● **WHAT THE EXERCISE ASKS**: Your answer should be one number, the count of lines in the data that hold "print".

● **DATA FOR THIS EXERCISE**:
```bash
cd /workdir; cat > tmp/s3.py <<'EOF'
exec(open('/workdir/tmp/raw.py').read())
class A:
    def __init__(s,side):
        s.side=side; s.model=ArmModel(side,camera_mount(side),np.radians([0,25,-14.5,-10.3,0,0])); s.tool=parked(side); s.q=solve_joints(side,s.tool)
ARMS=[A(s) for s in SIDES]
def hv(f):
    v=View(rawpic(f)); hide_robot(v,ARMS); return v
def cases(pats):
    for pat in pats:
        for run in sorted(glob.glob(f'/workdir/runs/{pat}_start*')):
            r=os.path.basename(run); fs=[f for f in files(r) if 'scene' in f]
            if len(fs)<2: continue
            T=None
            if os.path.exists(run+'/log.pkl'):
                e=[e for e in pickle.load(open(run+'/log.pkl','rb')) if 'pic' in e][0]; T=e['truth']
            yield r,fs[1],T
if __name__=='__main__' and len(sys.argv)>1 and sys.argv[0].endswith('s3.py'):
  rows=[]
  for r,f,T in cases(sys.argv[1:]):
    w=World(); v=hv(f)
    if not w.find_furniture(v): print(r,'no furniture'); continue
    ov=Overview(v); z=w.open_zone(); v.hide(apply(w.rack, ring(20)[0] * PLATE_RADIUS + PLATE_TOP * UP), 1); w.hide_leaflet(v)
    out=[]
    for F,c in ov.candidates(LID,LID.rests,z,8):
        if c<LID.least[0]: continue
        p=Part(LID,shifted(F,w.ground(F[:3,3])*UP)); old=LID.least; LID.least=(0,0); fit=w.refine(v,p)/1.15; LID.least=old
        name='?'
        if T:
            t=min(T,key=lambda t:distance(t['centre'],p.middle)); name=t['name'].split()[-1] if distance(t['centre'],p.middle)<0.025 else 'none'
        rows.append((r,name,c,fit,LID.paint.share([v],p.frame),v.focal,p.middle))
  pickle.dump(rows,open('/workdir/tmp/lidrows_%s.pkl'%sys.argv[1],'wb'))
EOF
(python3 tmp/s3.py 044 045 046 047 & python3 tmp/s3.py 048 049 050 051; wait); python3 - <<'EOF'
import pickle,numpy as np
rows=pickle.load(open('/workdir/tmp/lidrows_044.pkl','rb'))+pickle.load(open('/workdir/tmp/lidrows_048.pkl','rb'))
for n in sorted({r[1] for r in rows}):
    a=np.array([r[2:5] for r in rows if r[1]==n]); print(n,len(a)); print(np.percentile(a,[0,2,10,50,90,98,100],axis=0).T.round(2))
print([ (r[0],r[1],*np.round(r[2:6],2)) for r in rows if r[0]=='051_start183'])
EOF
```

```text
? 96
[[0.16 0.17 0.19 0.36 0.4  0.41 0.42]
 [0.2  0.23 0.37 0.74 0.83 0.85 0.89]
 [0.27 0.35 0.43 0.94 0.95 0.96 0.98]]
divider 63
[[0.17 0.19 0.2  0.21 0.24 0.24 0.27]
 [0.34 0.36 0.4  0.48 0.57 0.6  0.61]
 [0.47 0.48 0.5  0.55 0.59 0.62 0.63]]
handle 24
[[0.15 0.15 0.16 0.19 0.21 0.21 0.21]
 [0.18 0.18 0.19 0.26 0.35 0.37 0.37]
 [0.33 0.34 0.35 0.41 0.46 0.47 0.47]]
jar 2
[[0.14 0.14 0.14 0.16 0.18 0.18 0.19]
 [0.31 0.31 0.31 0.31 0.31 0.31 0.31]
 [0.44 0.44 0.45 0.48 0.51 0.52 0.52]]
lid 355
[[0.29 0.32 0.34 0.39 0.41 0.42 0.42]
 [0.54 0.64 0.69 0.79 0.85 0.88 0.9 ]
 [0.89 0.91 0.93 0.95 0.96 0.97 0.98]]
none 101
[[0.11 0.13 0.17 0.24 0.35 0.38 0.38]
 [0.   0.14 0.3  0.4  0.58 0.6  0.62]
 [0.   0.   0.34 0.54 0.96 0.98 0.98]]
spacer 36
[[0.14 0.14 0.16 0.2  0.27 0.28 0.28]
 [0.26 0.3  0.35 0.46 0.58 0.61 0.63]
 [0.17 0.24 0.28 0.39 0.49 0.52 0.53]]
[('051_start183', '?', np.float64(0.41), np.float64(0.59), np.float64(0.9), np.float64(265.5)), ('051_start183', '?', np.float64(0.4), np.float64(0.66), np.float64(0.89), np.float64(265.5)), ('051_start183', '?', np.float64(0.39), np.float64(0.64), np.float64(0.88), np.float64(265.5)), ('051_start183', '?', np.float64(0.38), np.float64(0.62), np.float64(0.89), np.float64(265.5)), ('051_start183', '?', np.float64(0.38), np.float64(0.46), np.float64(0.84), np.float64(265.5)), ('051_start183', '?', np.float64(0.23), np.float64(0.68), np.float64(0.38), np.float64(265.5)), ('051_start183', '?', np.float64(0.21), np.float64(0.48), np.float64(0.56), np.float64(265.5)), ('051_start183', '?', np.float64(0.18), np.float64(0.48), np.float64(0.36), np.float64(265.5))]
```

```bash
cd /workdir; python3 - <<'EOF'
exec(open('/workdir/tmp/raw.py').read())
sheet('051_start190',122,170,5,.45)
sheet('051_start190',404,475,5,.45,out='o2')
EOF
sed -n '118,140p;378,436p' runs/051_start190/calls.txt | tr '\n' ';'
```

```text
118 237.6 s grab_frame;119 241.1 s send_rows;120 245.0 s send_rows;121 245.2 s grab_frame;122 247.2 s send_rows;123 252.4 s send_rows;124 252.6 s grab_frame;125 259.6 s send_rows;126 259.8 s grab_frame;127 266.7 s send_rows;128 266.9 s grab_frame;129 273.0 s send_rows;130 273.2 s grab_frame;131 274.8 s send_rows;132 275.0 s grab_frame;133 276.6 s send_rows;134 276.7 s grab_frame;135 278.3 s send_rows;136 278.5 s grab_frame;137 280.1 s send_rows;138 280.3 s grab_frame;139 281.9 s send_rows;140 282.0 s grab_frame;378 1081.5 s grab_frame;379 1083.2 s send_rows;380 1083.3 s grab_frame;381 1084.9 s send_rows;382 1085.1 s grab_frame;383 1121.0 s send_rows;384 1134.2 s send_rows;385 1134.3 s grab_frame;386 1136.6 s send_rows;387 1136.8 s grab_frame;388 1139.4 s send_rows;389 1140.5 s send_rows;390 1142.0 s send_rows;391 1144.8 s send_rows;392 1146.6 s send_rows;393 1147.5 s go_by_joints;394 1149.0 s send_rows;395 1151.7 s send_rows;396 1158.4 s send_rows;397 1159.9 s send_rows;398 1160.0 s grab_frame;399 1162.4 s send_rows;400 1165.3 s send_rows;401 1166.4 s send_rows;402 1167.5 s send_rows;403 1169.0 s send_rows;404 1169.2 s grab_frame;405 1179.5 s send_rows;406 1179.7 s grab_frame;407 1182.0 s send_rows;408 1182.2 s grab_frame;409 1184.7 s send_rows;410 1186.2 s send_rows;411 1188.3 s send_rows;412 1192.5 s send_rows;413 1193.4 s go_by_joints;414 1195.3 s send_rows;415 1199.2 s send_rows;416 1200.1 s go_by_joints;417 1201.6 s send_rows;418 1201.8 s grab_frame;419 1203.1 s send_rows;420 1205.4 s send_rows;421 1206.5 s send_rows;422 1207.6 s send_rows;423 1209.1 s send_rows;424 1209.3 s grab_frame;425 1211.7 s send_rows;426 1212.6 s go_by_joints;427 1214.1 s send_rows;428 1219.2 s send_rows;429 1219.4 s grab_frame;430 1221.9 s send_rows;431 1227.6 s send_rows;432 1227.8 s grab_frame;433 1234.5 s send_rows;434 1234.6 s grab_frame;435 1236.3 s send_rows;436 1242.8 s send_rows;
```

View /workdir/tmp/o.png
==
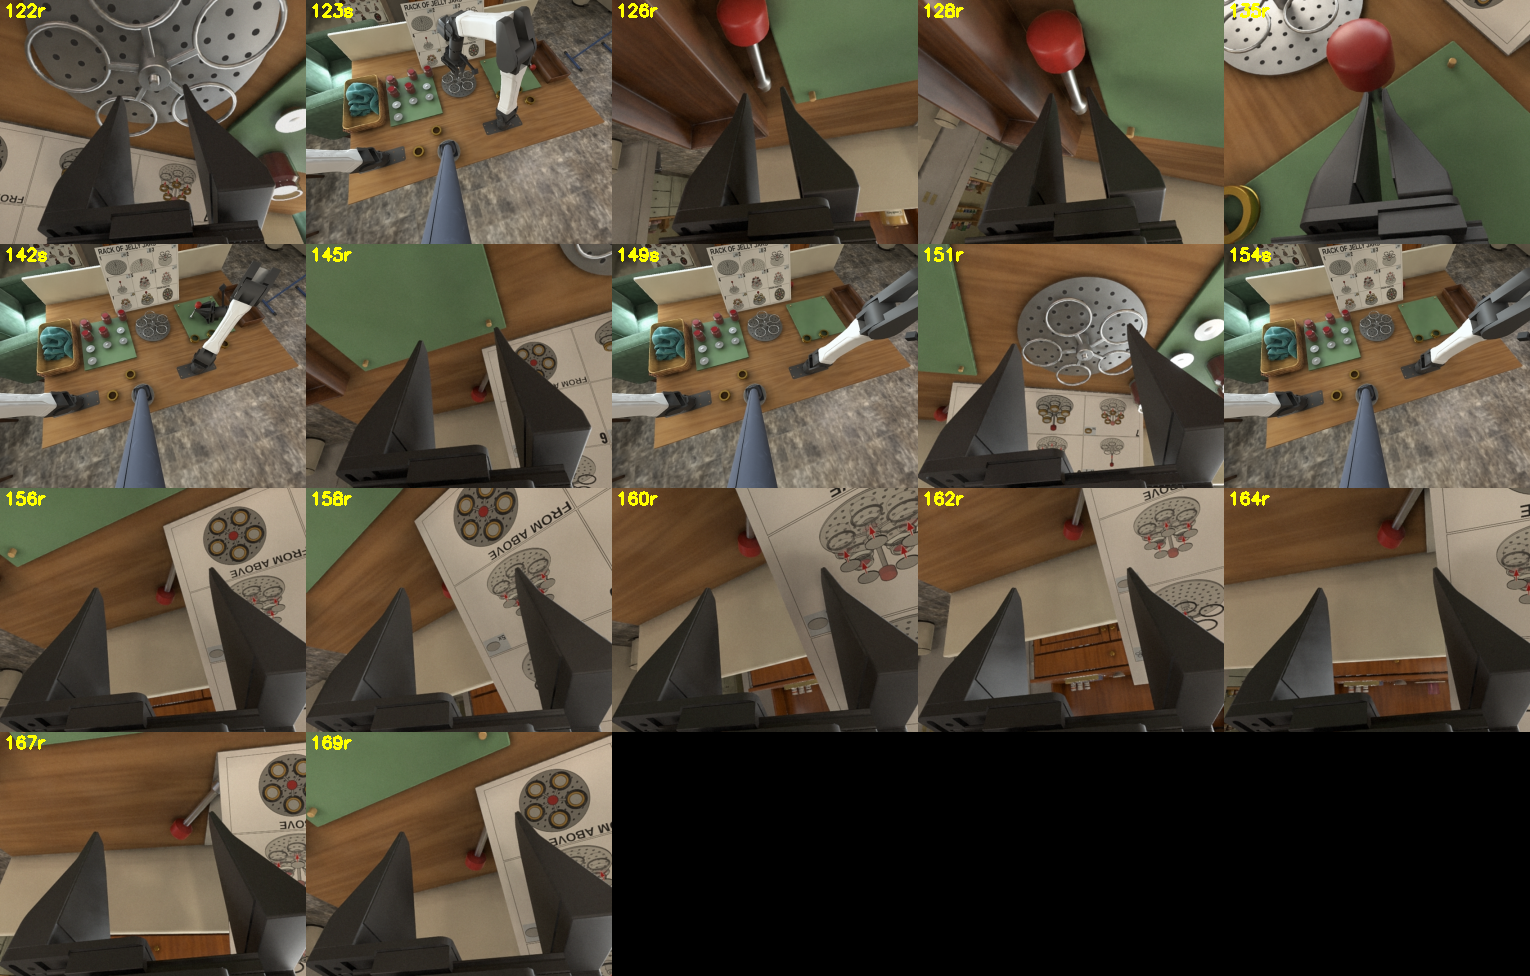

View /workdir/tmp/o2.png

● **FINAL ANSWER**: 3